Job satisfaction as self-care within a restrictive regulatory environment: Nevada's study

Authors


Linda J. Dunaway, MSN, APN, NP-C, Reno Orthopaedic Clinic, 555 N. Arlington Ave, Reno NV 89503-4724.
Tel: 775-786-3040; Fax: 775-786-1358;
E-mail:Ldunaway@unr.nevada.edu

Abstract

Purpose: Of western states, Nevada has experienced the greatest population growth and healthcare provider shortage, yet regulations remain restrictive and there are scarce published research data for nurse practitioner (NP) characteristics and none for job satisfaction. We viewed job satisfaction as reflective of professional self-care based on Herzberg's job satisfaction theory and Orem's self-care nursing theory.

Data sources: Surveys were mailed to 512 advanced practice nurses; only NPs were asked to respond.

Conclusions: The eligible NP sample was 315, or 61.5% of the total advanced nursing population.
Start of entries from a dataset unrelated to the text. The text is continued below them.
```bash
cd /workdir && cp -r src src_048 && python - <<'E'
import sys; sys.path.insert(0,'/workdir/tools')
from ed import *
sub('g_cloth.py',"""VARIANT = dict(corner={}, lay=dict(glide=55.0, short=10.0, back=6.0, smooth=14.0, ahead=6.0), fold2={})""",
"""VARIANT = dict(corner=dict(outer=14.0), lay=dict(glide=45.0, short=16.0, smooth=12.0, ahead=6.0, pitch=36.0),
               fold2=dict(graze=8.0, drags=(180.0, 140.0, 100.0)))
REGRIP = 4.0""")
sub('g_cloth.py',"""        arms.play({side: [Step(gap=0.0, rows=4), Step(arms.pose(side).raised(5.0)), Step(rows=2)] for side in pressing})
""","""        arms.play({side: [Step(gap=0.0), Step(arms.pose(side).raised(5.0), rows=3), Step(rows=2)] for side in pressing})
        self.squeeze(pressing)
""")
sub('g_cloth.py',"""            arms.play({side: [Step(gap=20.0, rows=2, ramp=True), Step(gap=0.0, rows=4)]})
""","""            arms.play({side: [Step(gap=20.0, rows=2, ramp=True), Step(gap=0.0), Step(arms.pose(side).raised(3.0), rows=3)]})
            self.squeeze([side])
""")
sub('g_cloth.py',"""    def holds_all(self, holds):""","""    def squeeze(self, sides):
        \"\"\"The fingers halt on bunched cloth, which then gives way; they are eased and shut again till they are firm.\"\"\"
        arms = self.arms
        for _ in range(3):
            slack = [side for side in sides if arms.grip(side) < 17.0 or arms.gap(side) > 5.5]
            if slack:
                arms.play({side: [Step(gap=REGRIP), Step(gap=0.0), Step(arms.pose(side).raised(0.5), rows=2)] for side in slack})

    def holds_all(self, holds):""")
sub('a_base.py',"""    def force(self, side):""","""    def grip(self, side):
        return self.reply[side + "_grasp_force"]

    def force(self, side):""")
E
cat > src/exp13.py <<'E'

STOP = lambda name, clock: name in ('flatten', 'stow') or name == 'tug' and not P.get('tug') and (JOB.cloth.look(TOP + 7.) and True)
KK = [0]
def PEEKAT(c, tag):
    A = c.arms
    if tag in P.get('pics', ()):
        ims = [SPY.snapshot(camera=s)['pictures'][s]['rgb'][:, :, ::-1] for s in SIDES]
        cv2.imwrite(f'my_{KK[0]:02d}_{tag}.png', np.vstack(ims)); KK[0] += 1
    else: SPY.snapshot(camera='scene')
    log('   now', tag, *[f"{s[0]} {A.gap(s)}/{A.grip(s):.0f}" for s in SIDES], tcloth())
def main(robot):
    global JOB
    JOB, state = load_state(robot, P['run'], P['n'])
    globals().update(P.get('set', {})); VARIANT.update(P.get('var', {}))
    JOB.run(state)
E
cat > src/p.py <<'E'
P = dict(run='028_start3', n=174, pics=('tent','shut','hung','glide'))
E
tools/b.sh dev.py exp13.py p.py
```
The sample was racially diverse, with a high male population. Job satisfaction was just over midway between “minimally satisfied” to “satisfied,” with the highest satisfaction in “challenge/autonomy” and the lowest in “professional growth.” Income was positively correlated with satisfaction for northern NPs earning less income and working fewer hours; bonuses were positively correlated for all. Those interested in higher education (e.g., doctorate) were younger, less experienced, part-time, professional members, and urban (south).

Implications for practice: Findings provide insight for maximizing professional self-care, particularly in areas of professional growth. Job satisfaction data assist leaders in maximizing the role for improving patient access to care, particularly in states with restrictive regulations.